San Francisco Symphony audiences have heard numerous great Mahler performances over the last few decades, largely owing to the long tenure of Music Director Laureate Michael Tilson Thomas. Returning to SFS for the first time since 2008, Gustavo Dudamel, music and artistic director of the Los Angeles Philharmonic, gave an erratic reading of Mahler’s gargantuan Symphony No. 5, paired with a performance of Mozart’s “Prague” Symphony, No. 38, K. 504, that was plagued with the same issues as the Mahler.
The Mahler certainly had some fine moments, but most of them came from the principal instrumentalists and the excellence of the orchestra as an ensemble. Principal trumpet Mark Inouye led the way brilliantly in the piercing solos of the opening “Trauermarsch” (Funeral march), while Robert Ward played the Scherzo’s treacherous horn solo flawlessly, with both power and wit. As a group, the brass could not be faulted, particularly in the second and fifth movements. In the Adagietto, harpist Meredith Clark played with heart-stopping tenderness.
Dudamel conducted with considerable energy, but too often this was expressed through speed and volume. The first movement launched in ear-splitting fashion, with double fortes landing as if the score called for “as much volume as possible.” Though Mahler asks for plenty of piano and pianissimo playing, the movement never got much quieter than mezzo-forte. The second, third, and fifth movements intermittently suffered from the same limited dynamic range, ranging from mezzo-forte to much too loud. Maybe Dudamel can get away with this in the magnificent acoustics of L.A.’s Walt Disney Concert Hall, but Davies doesn’t tolerate sonic overload very well, and the orchestral sound was too blaring, too often.

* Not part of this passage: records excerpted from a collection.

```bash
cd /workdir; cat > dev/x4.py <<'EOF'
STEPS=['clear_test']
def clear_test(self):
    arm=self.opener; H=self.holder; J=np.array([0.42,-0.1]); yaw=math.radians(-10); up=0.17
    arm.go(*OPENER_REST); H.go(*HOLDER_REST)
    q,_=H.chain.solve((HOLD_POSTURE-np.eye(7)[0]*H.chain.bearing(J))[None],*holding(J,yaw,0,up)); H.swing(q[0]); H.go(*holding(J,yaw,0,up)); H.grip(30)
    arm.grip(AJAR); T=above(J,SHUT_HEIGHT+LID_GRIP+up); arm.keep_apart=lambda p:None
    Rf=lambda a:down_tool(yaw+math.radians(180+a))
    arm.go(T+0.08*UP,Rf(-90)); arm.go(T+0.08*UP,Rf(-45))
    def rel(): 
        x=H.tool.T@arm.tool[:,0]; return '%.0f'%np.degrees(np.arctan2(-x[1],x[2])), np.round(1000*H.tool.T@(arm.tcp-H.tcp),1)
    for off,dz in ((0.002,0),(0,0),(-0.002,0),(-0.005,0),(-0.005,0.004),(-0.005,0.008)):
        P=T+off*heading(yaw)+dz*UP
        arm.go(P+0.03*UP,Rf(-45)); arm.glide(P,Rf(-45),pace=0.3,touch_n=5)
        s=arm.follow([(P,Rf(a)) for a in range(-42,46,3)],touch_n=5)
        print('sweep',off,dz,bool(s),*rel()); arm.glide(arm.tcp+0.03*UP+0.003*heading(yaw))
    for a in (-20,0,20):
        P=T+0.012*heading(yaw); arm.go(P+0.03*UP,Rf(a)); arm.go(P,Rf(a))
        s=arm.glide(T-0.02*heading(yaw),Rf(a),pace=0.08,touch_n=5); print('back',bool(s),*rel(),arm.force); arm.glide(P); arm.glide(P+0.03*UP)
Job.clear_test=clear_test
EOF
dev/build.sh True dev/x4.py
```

The conductor didn’t always have full control of the orchestra. The opening of the Scherzo wasn’t well coordinated, and the slow section nearly fell apart at the beginning. But the Scherzo also brought perhaps the most breathtakingly beautiful passages of the evening’s performance, in the slow section where the pizzicato strings take center stage.
The Adagietto lacked sinew and a sense of the underlying structure of the movement and seemed not just slow, but laggard. This was an issue for the entire work: Dudamel seemed to be conducting moment by moment, without illuminating the larger structure of each movement and the symphony as a whole. While his conducting wasn’t metronomic, he lacked an organic sense of the underlying pulse of each movement and thus lacked the kind of graceful rhythmic flexibility within a phrase that good Mahler conducting needs. And he too often overlooked subtle dynamic changes as well.
He had similar issues with the opening Mozart, despite its straightforward organization and clarity. Balances within the woodwinds were off, and the strings sounded mechanical and overly regimented. The symphony lacked crispness and phrases were dully articulated.
Dudamel received a hero’s welcome when he first came onstage, and at the close of the concert, the audience gave him a standing ovation. I might have been the only person at Davies who was disappointed.